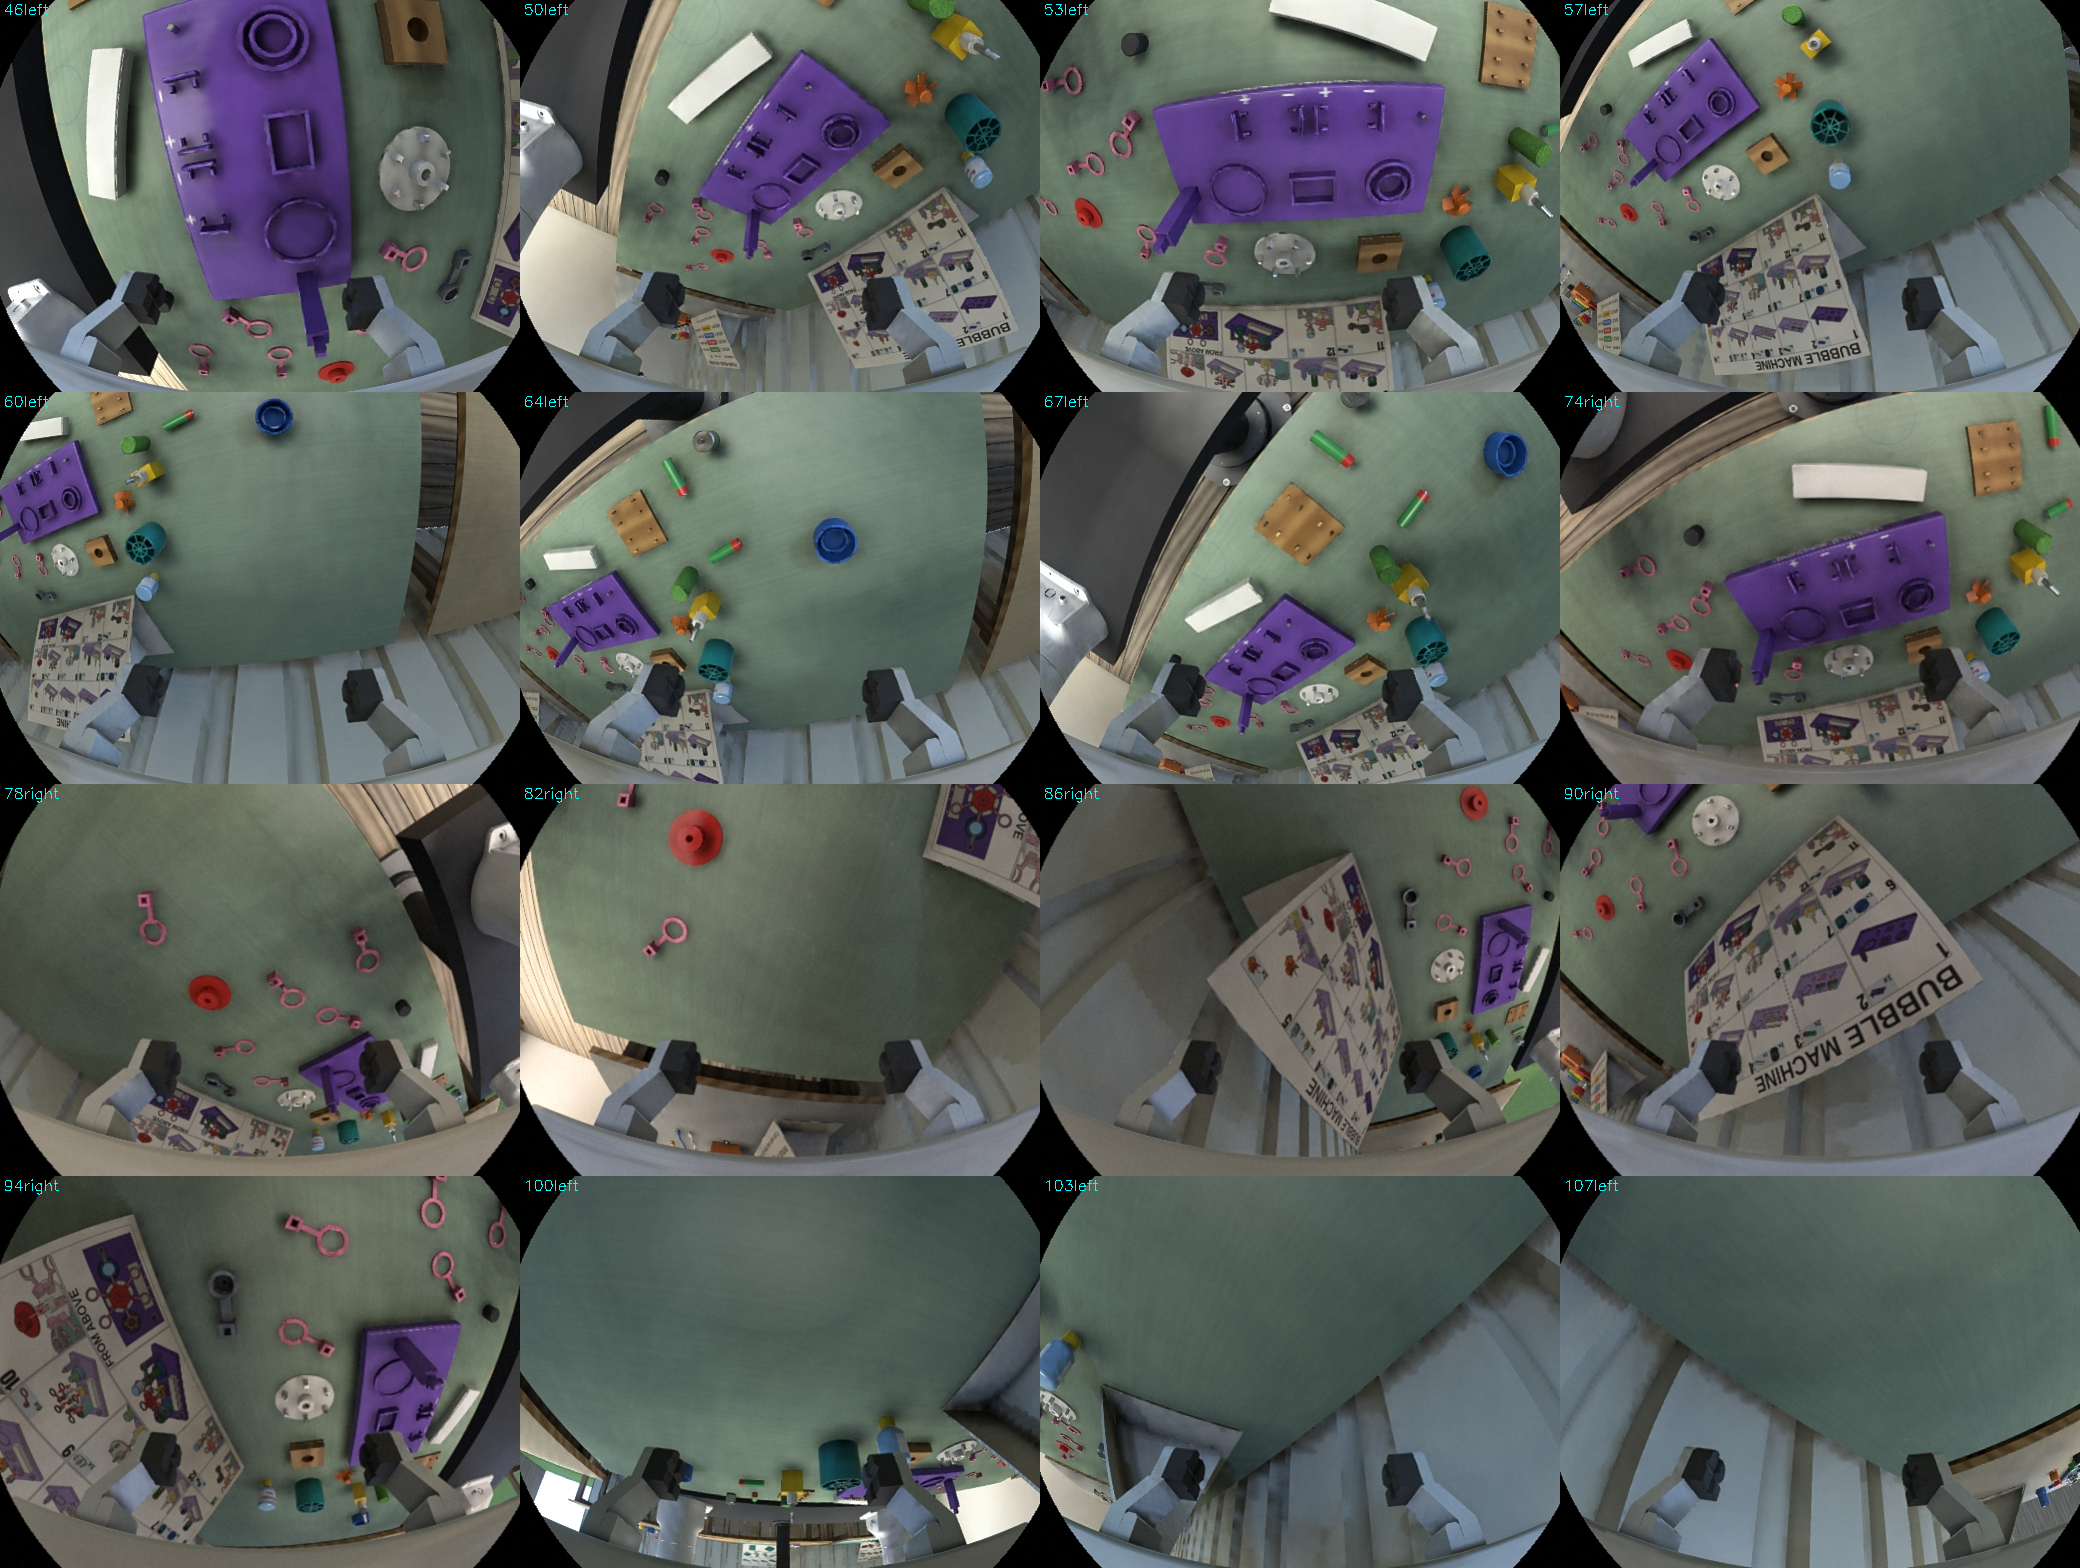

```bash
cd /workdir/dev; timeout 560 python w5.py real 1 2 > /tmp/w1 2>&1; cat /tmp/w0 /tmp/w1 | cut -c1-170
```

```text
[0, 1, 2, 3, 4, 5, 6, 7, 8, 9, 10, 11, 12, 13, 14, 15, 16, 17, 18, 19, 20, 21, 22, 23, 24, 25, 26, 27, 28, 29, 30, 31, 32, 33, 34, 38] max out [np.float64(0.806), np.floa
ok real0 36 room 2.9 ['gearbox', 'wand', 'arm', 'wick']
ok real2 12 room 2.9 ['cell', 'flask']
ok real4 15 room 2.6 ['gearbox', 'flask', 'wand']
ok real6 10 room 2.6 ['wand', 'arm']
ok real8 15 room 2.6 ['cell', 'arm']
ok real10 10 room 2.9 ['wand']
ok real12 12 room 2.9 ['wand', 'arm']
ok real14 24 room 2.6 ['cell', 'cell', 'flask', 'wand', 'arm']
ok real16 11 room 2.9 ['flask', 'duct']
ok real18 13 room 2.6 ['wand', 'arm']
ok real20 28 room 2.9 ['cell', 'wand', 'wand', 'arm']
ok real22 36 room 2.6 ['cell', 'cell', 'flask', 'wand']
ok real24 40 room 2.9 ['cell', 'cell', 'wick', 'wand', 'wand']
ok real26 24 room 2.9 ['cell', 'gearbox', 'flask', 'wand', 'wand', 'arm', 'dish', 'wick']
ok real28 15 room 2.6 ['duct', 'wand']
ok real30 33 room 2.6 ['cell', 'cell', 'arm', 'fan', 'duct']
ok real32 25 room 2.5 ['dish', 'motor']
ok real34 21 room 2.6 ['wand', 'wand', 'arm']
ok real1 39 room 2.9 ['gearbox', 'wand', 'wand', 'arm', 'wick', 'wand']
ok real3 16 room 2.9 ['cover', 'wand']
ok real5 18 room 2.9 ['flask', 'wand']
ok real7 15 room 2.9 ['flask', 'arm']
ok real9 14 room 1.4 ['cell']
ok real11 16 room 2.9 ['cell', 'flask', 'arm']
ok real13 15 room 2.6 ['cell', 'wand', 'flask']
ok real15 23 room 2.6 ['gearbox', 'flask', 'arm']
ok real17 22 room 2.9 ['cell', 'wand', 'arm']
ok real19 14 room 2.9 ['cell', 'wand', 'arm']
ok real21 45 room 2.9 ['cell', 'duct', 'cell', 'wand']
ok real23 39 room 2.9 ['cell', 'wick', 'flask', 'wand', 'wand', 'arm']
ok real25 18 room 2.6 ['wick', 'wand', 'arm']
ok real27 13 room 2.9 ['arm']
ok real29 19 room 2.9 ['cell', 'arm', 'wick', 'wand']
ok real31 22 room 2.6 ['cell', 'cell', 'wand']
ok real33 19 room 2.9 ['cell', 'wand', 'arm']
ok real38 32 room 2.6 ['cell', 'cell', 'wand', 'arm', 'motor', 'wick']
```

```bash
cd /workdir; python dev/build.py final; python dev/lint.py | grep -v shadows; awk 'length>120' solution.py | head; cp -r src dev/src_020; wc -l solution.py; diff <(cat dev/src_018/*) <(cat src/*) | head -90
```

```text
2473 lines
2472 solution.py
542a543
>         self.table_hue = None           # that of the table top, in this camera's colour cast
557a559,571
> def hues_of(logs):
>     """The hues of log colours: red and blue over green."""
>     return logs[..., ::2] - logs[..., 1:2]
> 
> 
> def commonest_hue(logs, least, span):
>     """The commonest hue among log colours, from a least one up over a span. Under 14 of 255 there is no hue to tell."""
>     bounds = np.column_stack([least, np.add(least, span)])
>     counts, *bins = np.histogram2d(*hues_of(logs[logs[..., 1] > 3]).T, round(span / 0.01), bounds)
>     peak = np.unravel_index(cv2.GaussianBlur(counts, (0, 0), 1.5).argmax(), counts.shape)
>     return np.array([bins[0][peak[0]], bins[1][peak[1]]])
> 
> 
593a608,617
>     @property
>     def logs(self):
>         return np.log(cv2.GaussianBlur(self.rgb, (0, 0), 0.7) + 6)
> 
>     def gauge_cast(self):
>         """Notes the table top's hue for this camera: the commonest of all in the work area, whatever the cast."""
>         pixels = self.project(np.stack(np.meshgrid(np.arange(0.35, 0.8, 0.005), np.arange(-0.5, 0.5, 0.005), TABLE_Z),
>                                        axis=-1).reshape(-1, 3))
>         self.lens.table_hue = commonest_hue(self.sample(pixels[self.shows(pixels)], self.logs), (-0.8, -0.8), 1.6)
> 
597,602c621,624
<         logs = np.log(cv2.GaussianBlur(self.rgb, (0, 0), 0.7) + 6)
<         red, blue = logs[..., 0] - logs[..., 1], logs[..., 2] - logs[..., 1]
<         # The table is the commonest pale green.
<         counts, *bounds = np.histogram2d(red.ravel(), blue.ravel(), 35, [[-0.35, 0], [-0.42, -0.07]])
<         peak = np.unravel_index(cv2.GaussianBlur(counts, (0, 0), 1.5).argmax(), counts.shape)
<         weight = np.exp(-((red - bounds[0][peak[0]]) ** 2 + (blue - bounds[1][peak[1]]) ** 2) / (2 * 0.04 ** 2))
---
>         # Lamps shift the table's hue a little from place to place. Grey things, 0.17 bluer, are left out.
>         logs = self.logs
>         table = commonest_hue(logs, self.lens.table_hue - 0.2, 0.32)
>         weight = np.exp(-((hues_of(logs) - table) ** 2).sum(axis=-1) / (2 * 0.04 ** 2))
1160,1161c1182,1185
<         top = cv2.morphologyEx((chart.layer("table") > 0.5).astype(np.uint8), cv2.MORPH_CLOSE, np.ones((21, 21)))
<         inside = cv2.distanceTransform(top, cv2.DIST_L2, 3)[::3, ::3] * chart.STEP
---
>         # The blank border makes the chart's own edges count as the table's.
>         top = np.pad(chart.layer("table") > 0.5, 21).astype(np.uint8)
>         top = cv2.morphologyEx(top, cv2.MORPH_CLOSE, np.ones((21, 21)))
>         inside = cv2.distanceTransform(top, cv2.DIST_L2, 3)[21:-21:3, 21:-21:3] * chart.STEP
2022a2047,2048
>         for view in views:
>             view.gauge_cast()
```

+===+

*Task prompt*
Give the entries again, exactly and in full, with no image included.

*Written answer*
```bash
cd /workdir/dev; timeout 560 python w5.py real 1 2 > /tmp/w1 2>&1; cat /tmp/w0 /tmp/w1 | cut -c1-170
```

```text
[0, 1, 2, 3, 4, 5, 6, 7, 8, 9, 10, 11, 12, 13, 14, 15, 16, 17, 18, 19, 20, 21, 22, 23, 24, 25, 26, 27, 28, 29, 30, 31, 32, 33, 34, 38] max out [np.float64(0.806), np.floa
ok real0 36 room 2.9 ['gearbox', 'wand', 'arm', 'wick']
ok real2 12 room 2.9 ['cell', 'flask']
ok real4 15 room 2.6 ['gearbox', 'flask', 'wand']
ok real6 10 room 2.6 ['wand', 'arm']
ok real8 15 room 2.6 ['cell', 'arm']
ok real10 10 room 2.9 ['wand']
ok real12 12 room 2.9 ['wand', 'arm']
ok real14 24 room 2.6 ['cell', 'cell', 'flask', 'wand', 'arm']
ok real16 11 room 2.9 ['flask', 'duct']
ok real18 13 room 2.6 ['wand', 'arm']
ok real20 28 room 2.9 ['cell', 'wand', 'wand', 'arm']
ok real22 36 room 2.6 ['cell', 'cell', 'flask', 'wand']
ok real24 40 room 2.9 ['cell', 'cell', 'wick', 'wand', 'wand']
ok real26 24 room 2.9 ['cell', 'gearbox', 'flask', 'wand', 'wand', 'arm', 'dish', 'wick']
ok real28 15 room 2.6 ['duct', 'wand']
ok real30 33 room 2.6 ['cell', 'cell', 'arm', 'fan', 'duct']
ok real32 25 room 2.5 ['dish', 'motor']
ok real34 21 room 2.6 ['wand', 'wand', 'arm']
ok real1 39 room 2.9 ['gearbox', 'wand', 'wand', 'arm', 'wick', 'wand']
ok real3 16 room 2.9 ['cover', 'wand']
ok real5 18 room 2.9 ['flask', 'wand']
ok real7 15 room 2.9 ['flask', 'arm']
ok real9 14 room 1.4 ['cell']
ok real11 16 room 2.9 ['cell', 'flask', 'arm']
ok real13 15 room 2.6 ['cell', 'wand', 'flask']
ok real15 23 room 2.6 ['gearbox', 'flask', 'arm']
ok real17 22 room 2.9 ['cell', 'wand', 'arm']
ok real19 14 room 2.9 ['cell', 'wand', 'arm']
ok real21 45 room 2.9 ['cell', 'duct', 'cell', 'wand']
ok real23 39 room 2.9 ['cell', 'wick', 'flask', 'wand', 'wand', 'arm']
ok real25 18 room 2.6 ['wick', 'wand', 'arm']
ok real27 13 room 2.9 ['arm']
ok real29 19 room 2.9 ['cell', 'arm', 'wick', 'wand']
ok real31 22 room 2.6 ['cell', 'cell', 'wand']
ok real33 19 room 2.9 ['cell', 'wand', 'arm']
ok real38 32 room 2.6 ['cell', 'cell', 'wand', 'arm', 'motor', 'wick']
```

```bash
cd /workdir; python dev/build.py final; python dev/lint.py | grep -v shadows; awk 'length>120' solution.py | head; cp -r src dev/src_020; wc -l solution.py; diff <(cat dev/src_018/*) <(cat src/*) | head -90
```

```text
2473 lines
2472 solution.py
542a543
>         self.table_hue = None           # that of the table top, in this camera's colour cast
557a559,571
> def hues_of(logs):
>     """The hues of log colours: red and blue over green."""
>     return logs[..., ::2] - logs[..., 1:2]
> 
> 
> def commonest_hue(logs, least, span):
>     """The commonest hue among log colours, from a least one up over a span. Under 14 of 255 there is no hue to tell."""
>     bounds = np.column_stack([least, np.add(least, span)])
>     counts, *bins = np.histogram2d(*hues_of(logs[logs[..., 1] > 3]).T, round(span / 0.01), bounds)
>     peak = np.unravel_index(cv2.GaussianBlur(counts, (0, 0), 1.5).argmax(), counts.shape)
>     return np.array([bins[0][peak[0]], bins[1][peak[1]]])
> 
> 
593a608,617
>     @property
>     def logs(self):
>         return np.log(cv2.GaussianBlur(self.rgb, (0, 0), 0.7) + 6)
> 
>     def gauge_cast(self):
>         """Notes the table top's hue for this camera: the commonest of all in the work area, whatever the cast."""
>         pixels = self.project(np.stack(np.meshgrid(np.arange(0.35, 0.8, 0.005), np.arange(-0.5, 0.5, 0.005), TABLE_Z),
>                                        axis=-1).reshape(-1, 3))
>         self.lens.table_hue = commonest_hue(self.sample(pixels[self.shows(pixels)], self.logs), (-0.8, -0.8), 1.6)
> 
597,602c621,624
<         logs = np.log(cv2.GaussianBlur(self.rgb, (0, 0), 0.7) + 6)
<         red, blue = logs[..., 0] - logs[..., 1], logs[..., 2] - logs[..., 1]
<         # The table is the commonest pale green.
<         counts, *bounds = np.histogram2d(red.ravel(), blue.ravel(), 35, [[-0.35, 0], [-0.42, -0.07]])
<         peak = np.unravel_index(cv2.GaussianBlur(counts, (0, 0), 1.5).argmax(), counts.shape)
<         weight = np.exp(-((red - bounds[0][peak[0]]) ** 2 + (blue - bounds[1][peak[1]]) ** 2) / (2 * 0.04 ** 2))
---
>         # Lamps shift the table's hue a little from place to place. Grey things, 0.17 bluer, are left out.
>         logs = self.logs
>         table = commonest_hue(logs, self.lens.table_hue - 0.2, 0.32)
>         weight = np.exp(-((hues_of(logs) - table) ** 2).sum(axis=-1) / (2 * 0.04 ** 2))
1160,1161c1182,1185
<         top = cv2.morphologyEx((chart.layer("table") > 0.5).astype(np.uint8), cv2.MORPH_CLOSE, np.ones((21, 21)))
<         inside = cv2.distanceTransform(top, cv2.DIST_L2, 3)[::3, ::3] * chart.STEP
---
>         # The blank border makes the chart's own edges count as the table's.
>         top = np.pad(chart.layer("table") > 0.5, 21).astype(np.uint8)
>         top = cv2.morphologyEx(top, cv2.MORPH_CLOSE, np.ones((21, 21)))
>         inside = cv2.distanceTransform(top, cv2.DIST_L2, 3)[21:-21:3, 21:-21:3] * chart.STEP
2022a2047,2048
>         for view in views:
>             view.gauge_cast()
```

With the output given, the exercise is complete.